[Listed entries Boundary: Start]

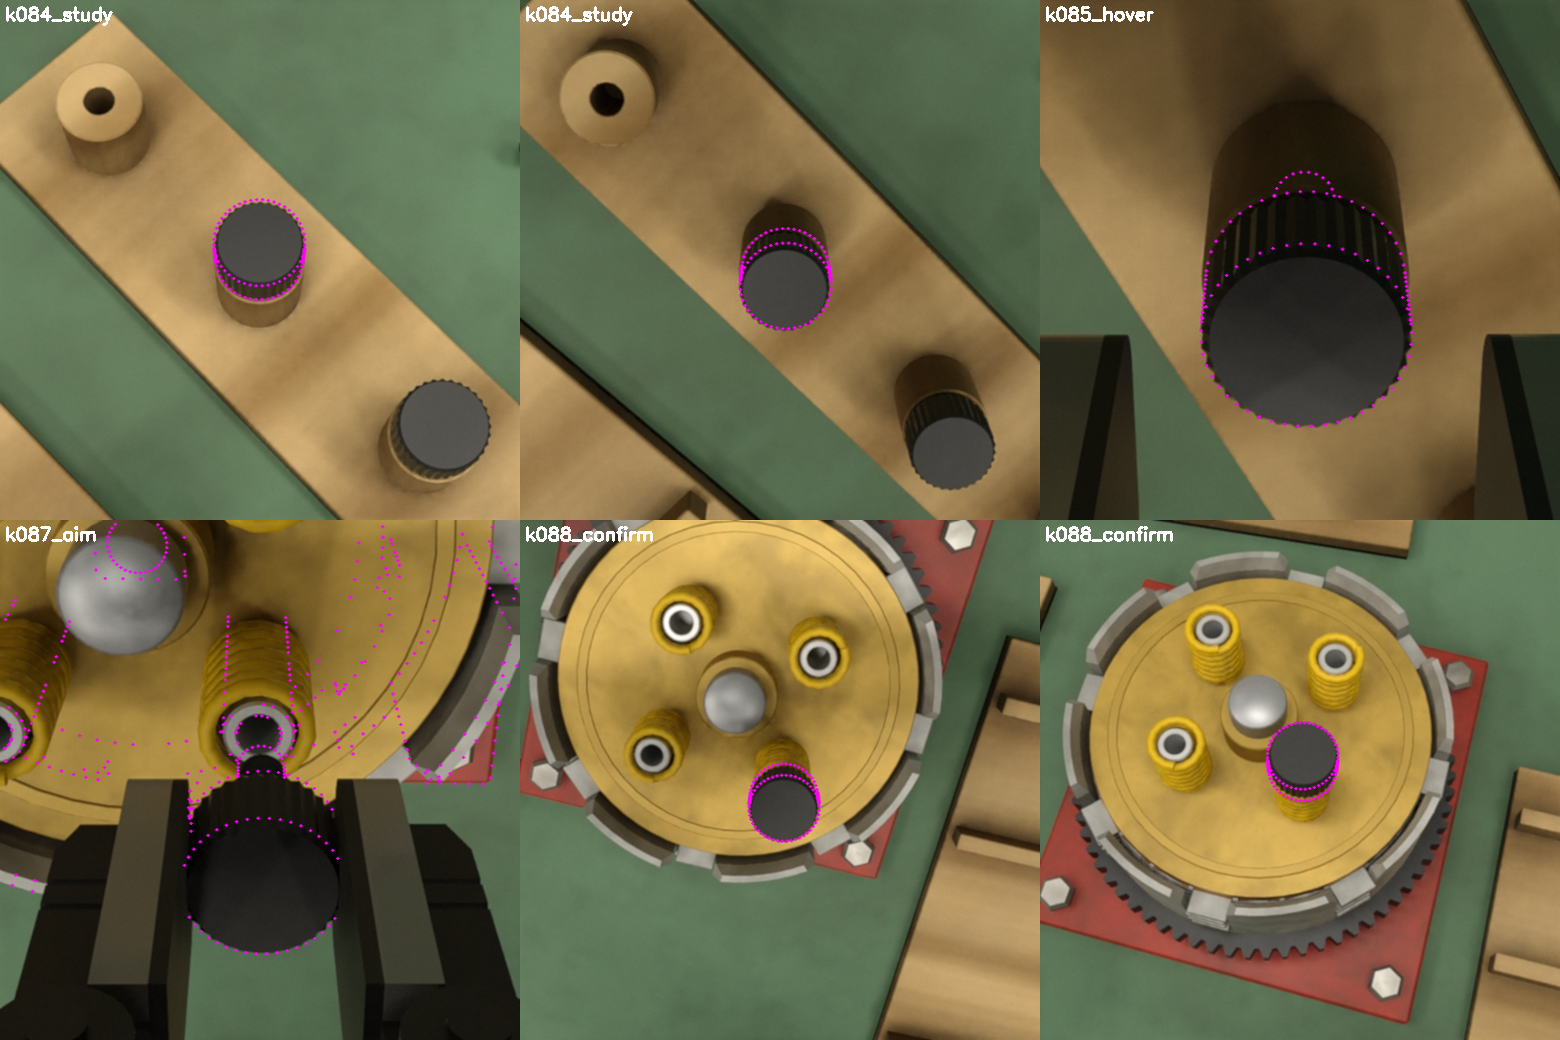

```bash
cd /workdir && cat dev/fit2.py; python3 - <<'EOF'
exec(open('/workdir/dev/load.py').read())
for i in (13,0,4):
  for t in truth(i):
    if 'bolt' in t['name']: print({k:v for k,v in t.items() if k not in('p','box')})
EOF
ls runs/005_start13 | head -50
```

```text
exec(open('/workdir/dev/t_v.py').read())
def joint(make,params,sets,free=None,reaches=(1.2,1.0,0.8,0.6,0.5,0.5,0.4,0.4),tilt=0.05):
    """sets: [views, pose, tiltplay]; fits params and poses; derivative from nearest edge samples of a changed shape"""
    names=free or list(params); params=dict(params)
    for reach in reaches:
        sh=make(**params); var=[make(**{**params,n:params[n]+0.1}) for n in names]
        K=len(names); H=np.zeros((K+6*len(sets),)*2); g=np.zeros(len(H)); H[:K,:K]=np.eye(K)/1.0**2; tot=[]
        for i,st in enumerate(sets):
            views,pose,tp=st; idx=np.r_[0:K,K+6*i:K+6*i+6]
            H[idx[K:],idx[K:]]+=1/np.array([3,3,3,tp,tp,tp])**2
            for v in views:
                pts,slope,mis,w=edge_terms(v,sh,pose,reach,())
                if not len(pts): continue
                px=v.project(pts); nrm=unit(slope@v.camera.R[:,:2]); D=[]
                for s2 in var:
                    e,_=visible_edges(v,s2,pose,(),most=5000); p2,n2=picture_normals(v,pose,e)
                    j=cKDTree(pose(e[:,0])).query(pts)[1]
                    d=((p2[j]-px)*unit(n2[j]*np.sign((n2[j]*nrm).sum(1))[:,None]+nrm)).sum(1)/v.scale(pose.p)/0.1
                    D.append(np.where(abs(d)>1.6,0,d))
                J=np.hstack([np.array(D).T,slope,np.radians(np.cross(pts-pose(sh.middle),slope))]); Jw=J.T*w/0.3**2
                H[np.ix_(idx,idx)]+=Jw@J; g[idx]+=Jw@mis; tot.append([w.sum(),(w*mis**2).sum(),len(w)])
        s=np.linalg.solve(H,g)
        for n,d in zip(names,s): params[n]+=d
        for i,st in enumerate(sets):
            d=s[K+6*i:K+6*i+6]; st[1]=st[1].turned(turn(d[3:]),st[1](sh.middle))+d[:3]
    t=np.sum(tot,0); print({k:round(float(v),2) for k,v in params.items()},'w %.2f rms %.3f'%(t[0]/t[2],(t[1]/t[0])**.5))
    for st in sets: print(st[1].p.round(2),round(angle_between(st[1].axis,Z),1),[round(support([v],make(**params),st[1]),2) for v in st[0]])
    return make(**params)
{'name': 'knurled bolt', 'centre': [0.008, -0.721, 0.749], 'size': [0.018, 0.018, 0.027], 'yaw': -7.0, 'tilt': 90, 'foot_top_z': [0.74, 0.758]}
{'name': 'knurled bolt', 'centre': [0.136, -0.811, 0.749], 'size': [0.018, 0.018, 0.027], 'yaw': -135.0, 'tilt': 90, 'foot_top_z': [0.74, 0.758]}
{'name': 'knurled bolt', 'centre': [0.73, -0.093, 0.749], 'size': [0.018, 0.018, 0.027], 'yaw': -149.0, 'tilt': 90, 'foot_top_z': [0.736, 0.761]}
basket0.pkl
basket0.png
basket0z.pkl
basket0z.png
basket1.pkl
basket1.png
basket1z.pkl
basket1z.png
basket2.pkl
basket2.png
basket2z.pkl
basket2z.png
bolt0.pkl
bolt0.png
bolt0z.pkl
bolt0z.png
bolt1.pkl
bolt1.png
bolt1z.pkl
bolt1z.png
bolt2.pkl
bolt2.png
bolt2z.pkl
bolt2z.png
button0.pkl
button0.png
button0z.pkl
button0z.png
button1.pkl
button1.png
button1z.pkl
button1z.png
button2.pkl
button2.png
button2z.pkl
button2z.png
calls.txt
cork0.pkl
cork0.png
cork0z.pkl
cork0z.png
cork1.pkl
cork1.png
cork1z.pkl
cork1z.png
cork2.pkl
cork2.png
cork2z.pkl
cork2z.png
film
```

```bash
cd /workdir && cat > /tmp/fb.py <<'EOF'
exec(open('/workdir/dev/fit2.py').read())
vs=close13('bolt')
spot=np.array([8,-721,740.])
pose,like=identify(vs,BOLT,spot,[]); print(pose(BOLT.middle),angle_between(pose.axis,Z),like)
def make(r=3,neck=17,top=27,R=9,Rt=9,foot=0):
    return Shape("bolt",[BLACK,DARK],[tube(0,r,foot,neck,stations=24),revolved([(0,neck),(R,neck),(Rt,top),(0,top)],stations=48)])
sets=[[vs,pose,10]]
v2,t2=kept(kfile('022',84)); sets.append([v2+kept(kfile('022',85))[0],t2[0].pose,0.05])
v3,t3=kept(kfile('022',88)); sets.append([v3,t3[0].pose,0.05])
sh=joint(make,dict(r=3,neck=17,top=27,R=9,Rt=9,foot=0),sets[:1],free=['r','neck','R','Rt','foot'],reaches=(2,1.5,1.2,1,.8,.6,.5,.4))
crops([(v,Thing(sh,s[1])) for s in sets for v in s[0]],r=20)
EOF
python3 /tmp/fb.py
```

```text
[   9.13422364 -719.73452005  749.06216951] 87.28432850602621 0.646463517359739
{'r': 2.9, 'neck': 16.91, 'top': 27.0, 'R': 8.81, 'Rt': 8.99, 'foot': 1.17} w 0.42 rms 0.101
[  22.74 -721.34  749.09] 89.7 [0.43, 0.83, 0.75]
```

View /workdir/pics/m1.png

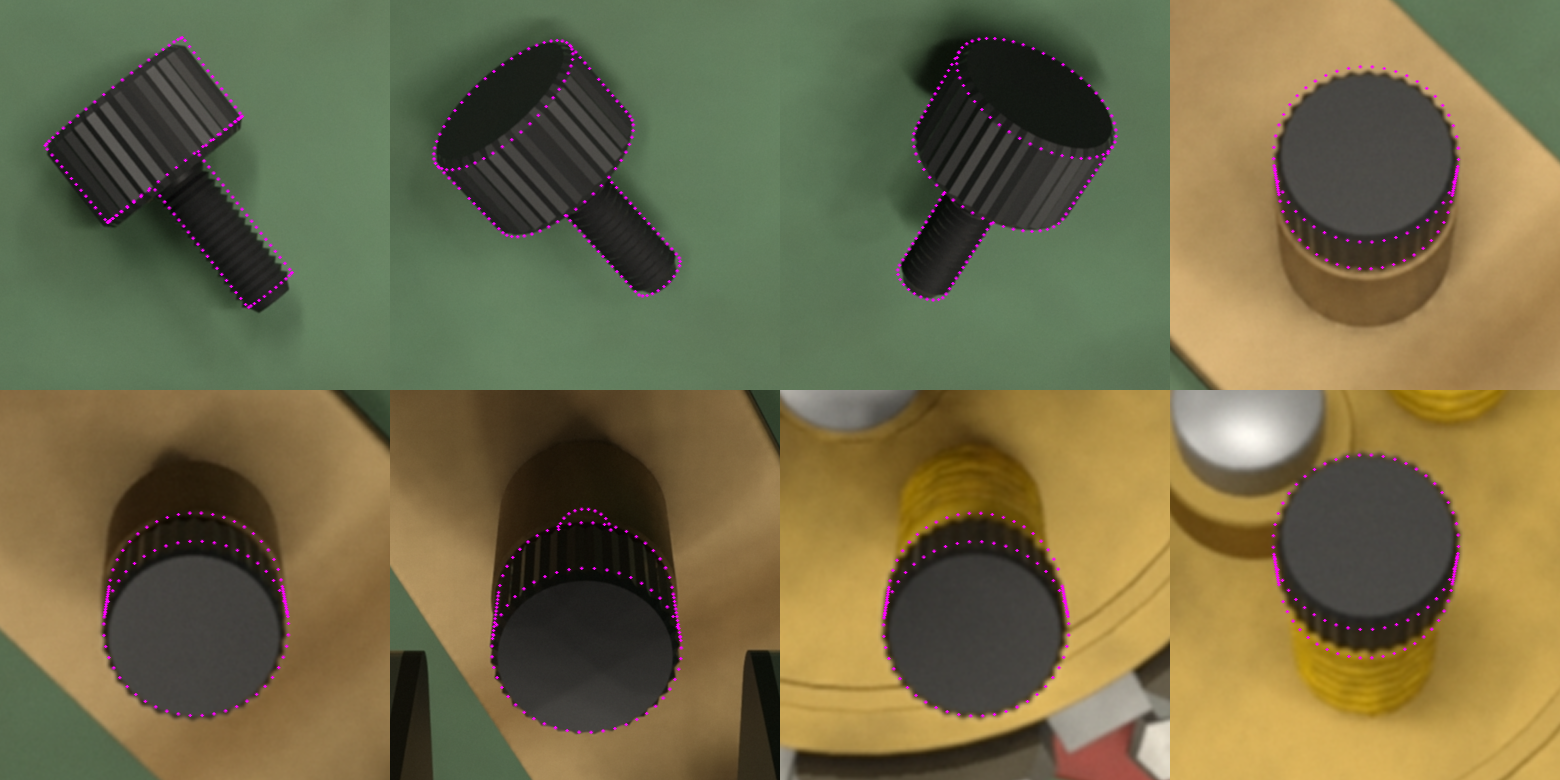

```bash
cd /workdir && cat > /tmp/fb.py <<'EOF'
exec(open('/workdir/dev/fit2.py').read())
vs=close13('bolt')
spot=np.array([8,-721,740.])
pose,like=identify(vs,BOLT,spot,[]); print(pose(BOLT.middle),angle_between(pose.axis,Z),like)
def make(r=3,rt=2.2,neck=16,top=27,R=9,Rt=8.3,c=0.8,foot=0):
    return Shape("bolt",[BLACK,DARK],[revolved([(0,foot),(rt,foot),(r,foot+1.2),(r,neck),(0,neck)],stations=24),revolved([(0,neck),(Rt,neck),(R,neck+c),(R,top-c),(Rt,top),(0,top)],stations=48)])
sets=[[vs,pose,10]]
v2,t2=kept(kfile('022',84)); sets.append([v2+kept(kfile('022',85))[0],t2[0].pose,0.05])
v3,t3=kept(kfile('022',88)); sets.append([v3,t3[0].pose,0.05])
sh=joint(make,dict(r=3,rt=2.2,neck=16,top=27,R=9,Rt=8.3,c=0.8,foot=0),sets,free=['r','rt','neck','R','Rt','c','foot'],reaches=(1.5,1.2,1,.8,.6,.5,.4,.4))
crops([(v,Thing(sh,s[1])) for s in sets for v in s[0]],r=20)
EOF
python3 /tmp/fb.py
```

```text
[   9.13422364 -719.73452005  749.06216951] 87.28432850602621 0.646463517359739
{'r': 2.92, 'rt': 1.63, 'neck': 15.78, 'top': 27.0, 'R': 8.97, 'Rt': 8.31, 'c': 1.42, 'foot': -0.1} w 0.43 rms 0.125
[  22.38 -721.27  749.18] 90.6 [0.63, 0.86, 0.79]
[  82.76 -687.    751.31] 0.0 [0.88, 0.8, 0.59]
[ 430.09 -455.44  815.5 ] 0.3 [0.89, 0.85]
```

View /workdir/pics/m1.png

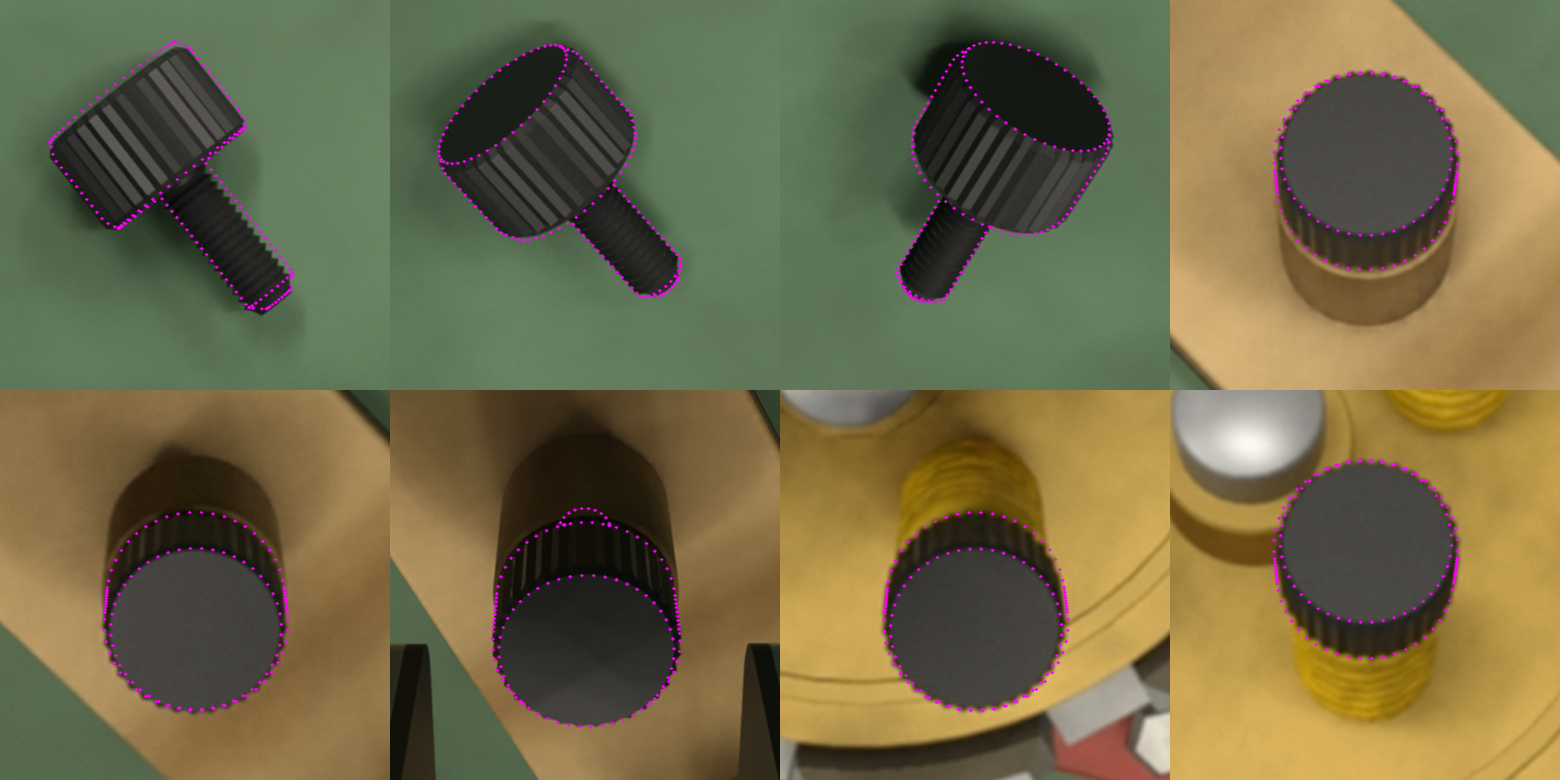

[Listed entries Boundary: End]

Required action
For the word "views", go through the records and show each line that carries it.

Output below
    """sets: [views, pose, tiltplay]; fits params and poses; derivative from nearest edge samples of a changed shape"""
            views,pose,tp=st; idx=np.r_[0:K,K+6*i:K+6*i+6]
            for v in views:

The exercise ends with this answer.